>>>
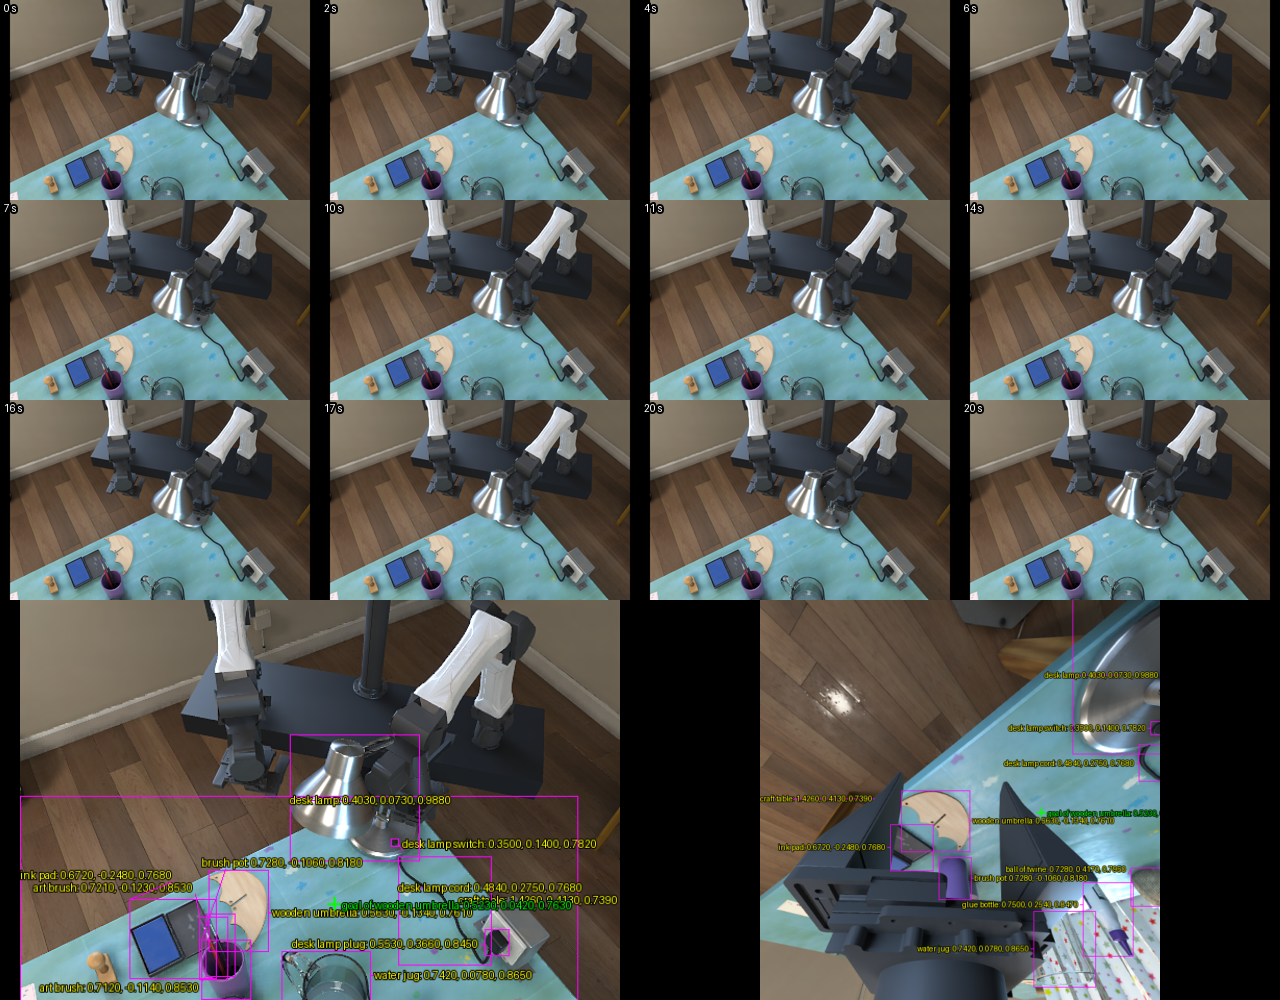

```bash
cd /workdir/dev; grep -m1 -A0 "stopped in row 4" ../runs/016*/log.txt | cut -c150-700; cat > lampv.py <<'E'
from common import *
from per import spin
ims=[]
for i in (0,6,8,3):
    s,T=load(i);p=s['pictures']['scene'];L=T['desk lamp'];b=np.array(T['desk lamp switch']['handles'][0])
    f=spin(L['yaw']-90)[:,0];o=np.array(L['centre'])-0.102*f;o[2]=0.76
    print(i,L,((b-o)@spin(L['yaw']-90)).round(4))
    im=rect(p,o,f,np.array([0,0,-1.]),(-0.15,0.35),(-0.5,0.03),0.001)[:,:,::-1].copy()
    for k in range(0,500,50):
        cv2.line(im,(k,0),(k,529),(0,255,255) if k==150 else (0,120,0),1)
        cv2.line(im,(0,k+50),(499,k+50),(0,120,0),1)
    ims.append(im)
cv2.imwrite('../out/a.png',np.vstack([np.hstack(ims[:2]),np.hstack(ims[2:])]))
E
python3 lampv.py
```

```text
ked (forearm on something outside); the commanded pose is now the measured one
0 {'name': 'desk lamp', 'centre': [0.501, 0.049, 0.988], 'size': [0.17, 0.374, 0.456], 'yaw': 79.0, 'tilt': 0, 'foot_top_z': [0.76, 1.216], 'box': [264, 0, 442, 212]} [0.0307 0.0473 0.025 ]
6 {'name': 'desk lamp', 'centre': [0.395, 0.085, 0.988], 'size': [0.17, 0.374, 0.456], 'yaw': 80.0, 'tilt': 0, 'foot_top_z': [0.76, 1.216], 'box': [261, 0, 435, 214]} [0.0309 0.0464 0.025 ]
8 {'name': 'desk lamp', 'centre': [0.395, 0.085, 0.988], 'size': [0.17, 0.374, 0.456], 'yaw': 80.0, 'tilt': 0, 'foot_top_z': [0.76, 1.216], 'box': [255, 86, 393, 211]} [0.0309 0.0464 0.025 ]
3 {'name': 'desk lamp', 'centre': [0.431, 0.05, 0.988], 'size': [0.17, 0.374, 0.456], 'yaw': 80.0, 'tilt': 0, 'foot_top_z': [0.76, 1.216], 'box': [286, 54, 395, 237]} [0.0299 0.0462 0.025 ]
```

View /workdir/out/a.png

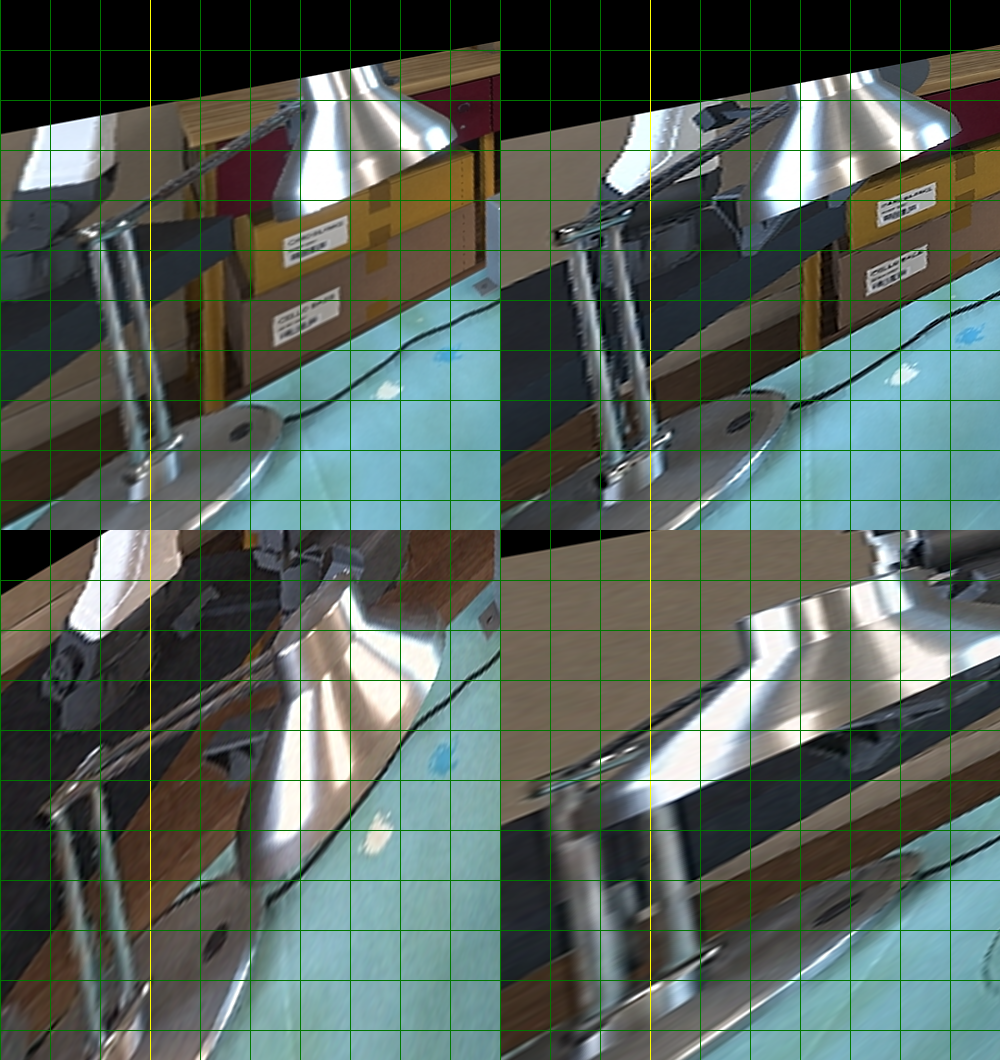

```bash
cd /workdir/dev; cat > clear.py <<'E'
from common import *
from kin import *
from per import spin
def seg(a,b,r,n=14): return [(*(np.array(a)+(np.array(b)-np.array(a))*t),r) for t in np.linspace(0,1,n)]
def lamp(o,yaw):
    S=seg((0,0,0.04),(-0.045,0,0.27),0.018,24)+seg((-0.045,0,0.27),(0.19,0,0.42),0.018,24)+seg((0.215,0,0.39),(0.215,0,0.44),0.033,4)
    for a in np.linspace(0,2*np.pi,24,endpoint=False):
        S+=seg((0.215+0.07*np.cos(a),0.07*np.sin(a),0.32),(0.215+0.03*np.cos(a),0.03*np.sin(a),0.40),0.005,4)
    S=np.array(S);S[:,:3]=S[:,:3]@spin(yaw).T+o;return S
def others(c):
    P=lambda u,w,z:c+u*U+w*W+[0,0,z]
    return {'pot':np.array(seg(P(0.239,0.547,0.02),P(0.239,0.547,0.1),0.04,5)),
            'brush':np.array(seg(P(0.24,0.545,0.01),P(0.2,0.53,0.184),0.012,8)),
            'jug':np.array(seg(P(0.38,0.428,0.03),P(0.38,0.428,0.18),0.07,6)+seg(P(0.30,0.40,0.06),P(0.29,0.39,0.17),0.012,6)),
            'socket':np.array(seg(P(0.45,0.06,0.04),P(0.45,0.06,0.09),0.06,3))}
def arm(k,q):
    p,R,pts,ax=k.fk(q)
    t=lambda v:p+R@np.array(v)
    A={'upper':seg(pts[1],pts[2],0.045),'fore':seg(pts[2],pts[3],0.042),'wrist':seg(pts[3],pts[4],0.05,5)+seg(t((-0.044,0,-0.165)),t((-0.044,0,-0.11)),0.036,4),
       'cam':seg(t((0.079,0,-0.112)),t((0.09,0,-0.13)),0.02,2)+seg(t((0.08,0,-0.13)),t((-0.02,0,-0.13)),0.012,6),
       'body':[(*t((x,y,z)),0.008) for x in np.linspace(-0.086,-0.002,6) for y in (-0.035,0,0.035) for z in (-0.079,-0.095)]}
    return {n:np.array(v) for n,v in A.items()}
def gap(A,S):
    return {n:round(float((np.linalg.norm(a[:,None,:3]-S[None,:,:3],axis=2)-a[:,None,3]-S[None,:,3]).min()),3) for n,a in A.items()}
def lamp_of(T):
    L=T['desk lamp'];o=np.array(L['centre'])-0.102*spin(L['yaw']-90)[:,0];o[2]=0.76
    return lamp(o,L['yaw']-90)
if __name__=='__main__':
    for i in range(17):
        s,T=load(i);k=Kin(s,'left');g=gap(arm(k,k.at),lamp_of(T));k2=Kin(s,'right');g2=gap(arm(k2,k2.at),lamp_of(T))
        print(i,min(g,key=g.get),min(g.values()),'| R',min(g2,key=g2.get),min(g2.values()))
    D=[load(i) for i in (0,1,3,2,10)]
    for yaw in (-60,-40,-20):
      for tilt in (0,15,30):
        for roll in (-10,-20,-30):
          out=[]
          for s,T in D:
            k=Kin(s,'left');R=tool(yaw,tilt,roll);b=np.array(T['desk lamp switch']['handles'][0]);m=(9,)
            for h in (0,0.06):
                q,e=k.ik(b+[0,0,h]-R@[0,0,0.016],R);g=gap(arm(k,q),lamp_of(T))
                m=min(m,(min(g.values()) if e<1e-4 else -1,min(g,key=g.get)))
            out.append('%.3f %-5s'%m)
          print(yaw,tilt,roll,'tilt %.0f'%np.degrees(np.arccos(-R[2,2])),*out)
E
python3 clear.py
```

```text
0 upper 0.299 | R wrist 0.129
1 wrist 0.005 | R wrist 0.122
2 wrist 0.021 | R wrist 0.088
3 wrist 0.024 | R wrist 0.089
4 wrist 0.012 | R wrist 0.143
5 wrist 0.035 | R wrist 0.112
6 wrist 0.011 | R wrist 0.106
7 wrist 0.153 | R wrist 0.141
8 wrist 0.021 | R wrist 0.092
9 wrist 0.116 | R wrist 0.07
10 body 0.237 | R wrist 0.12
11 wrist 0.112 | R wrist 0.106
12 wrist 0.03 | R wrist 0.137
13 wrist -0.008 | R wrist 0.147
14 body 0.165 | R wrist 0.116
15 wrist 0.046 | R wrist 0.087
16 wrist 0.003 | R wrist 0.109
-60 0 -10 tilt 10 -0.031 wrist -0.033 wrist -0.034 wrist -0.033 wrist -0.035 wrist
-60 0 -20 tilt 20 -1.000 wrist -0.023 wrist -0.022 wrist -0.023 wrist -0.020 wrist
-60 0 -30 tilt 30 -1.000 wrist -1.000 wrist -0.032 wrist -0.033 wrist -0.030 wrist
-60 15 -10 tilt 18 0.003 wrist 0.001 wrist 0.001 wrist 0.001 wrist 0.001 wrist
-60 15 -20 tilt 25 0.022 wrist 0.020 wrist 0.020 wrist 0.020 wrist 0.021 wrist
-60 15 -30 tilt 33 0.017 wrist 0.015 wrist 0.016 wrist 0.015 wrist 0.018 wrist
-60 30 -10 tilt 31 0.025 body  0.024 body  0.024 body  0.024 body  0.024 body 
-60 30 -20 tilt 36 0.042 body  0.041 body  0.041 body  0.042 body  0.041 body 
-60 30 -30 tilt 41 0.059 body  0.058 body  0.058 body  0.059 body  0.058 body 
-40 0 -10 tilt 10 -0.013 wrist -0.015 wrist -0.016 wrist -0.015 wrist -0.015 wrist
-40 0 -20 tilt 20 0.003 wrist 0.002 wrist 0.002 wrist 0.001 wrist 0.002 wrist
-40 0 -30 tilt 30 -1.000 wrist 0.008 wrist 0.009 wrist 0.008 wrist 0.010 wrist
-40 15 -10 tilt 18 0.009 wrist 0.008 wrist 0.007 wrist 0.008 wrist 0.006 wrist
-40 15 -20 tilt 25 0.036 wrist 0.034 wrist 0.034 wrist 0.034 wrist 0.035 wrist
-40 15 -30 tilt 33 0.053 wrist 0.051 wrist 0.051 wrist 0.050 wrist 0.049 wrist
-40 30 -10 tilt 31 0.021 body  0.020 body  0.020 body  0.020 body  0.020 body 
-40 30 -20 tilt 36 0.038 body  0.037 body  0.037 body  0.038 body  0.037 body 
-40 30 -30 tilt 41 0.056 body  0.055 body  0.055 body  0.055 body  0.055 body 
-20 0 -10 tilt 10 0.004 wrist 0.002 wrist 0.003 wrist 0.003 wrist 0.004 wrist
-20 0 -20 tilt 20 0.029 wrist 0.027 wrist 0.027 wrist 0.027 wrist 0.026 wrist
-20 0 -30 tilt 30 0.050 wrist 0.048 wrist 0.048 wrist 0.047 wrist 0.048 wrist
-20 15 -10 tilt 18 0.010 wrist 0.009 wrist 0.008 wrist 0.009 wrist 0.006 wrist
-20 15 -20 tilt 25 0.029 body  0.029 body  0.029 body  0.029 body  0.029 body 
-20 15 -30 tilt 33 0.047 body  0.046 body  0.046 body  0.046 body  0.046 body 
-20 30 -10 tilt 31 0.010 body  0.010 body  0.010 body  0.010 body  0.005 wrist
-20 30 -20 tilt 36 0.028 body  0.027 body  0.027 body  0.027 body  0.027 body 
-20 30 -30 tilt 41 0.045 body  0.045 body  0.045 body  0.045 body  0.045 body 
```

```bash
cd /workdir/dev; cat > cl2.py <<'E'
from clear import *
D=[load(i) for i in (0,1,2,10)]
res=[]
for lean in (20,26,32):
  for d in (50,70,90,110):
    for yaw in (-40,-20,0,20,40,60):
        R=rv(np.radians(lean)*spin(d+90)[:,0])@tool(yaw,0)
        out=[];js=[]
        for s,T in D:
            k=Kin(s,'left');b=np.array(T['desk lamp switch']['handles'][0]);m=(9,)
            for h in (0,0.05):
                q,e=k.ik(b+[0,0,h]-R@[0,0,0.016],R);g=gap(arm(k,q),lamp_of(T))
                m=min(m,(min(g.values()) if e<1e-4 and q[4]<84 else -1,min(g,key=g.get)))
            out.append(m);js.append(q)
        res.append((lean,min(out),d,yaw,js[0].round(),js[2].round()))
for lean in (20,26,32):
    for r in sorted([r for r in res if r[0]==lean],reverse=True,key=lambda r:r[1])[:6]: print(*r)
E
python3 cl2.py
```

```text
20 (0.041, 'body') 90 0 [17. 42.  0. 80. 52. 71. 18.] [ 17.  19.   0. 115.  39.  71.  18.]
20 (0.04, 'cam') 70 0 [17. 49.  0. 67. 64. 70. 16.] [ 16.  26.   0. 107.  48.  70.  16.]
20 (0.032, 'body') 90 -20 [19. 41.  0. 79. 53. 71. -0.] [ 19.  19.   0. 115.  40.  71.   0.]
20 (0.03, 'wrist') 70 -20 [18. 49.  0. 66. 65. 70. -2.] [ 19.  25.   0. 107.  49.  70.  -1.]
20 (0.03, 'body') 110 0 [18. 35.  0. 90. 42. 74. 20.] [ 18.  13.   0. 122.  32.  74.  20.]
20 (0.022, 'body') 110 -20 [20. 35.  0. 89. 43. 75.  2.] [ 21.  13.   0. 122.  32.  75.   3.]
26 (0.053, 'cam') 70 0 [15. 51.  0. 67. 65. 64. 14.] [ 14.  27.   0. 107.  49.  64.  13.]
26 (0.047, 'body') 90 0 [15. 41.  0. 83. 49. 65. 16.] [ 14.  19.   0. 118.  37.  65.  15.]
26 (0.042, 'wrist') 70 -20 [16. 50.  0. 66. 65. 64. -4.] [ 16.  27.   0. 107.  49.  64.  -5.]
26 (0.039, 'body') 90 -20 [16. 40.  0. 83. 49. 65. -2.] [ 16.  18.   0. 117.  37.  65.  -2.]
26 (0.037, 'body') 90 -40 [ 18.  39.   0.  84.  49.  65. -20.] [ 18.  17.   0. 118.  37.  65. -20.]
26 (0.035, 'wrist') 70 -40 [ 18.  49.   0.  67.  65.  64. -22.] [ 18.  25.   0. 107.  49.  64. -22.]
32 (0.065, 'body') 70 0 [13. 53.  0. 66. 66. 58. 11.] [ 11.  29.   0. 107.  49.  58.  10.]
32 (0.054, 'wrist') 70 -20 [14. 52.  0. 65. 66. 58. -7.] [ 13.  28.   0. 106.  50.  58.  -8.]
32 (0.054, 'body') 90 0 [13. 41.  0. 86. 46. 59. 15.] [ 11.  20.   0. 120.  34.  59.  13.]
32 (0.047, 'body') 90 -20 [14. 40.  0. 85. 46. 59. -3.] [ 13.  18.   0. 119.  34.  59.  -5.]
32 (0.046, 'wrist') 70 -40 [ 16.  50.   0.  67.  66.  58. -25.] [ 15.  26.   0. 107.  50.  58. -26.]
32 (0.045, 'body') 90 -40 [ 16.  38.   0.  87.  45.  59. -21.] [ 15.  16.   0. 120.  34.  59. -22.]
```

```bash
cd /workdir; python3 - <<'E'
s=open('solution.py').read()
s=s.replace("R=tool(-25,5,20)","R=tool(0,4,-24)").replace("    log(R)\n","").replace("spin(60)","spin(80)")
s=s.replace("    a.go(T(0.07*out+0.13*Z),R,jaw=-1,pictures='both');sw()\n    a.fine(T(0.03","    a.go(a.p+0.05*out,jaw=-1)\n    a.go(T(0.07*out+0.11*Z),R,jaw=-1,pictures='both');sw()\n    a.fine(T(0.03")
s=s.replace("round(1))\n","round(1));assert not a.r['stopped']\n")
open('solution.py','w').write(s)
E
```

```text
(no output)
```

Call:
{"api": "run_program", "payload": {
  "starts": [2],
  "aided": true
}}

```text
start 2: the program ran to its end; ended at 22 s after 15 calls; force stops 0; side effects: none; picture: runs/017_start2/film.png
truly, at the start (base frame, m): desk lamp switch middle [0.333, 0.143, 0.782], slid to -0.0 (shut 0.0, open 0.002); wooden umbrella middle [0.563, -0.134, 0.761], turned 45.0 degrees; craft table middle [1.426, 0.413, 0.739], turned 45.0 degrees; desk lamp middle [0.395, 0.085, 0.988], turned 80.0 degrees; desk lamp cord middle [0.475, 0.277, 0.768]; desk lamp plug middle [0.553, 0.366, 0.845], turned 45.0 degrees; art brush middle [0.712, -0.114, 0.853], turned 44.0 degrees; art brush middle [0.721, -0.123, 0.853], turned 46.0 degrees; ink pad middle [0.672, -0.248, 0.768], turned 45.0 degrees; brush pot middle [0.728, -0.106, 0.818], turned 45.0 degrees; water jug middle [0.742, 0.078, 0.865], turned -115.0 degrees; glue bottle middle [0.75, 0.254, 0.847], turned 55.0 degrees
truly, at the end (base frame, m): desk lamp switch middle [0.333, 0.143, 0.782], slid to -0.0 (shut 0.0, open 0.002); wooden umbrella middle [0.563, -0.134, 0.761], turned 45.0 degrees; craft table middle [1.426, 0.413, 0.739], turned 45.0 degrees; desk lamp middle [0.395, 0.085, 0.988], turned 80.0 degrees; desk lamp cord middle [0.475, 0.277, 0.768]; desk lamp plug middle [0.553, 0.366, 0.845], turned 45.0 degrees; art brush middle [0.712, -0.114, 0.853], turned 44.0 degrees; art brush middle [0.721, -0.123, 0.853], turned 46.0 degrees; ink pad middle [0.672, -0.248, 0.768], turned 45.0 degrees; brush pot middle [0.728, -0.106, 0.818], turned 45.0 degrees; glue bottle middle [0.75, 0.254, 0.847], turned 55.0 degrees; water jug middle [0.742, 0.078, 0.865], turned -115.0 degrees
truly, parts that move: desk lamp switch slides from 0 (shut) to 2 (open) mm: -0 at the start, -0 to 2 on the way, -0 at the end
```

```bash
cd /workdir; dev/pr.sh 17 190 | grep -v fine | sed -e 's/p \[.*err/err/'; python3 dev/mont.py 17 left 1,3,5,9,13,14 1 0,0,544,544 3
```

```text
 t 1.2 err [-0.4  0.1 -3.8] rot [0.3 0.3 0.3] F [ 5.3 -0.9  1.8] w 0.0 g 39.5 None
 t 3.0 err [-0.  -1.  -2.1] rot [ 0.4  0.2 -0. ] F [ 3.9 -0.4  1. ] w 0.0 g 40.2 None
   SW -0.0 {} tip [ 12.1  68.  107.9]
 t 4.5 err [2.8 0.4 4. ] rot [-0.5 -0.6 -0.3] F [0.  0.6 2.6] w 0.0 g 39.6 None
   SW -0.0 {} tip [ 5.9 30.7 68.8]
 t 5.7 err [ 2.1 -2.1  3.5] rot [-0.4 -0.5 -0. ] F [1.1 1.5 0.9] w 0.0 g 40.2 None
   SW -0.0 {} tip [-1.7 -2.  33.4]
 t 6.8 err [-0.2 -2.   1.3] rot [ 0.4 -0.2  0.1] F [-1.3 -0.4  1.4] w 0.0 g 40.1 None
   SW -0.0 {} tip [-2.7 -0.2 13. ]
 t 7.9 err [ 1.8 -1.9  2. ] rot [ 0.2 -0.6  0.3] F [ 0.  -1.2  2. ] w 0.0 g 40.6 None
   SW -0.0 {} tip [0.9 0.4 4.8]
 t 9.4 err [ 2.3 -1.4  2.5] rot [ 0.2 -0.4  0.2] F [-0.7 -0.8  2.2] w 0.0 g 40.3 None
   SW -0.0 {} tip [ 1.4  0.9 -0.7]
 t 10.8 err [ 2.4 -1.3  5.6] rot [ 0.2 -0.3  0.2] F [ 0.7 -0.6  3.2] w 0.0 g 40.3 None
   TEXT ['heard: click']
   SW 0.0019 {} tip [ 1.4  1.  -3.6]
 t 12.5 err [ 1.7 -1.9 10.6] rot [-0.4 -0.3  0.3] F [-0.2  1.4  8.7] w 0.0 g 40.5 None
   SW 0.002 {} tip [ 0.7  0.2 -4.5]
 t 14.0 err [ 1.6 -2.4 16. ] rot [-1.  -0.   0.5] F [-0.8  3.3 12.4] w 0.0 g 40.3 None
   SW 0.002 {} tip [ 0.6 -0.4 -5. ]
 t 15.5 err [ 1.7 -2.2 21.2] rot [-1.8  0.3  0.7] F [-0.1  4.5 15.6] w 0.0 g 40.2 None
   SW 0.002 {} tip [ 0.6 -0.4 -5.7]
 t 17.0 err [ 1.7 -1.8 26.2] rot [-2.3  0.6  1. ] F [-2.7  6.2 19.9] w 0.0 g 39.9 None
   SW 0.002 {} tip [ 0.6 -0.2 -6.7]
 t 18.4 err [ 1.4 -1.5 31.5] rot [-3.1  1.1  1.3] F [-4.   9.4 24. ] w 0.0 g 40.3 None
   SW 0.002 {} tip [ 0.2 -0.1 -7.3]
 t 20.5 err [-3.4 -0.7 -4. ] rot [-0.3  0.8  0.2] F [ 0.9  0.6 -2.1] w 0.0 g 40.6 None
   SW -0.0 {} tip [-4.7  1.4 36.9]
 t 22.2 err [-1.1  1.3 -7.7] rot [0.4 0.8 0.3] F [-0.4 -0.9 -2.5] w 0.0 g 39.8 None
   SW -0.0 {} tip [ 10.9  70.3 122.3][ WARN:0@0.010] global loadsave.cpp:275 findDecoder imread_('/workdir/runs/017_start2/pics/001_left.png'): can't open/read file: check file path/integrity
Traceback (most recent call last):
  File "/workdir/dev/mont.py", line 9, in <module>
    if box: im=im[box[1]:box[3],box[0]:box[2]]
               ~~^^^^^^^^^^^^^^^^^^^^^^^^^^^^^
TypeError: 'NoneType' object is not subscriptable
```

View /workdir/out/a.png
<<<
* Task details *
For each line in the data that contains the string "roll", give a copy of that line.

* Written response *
        for roll in (-10,-20,-30):
            k=Kin(s,'left');R=tool(yaw,tilt,roll);b=np.array(T['desk lamp switch']['handles'][0]);m=(9,)
          print(yaw,tilt,roll,'tilt %.0f'%np.degrees(np.arccos(-R[2,2])),*out)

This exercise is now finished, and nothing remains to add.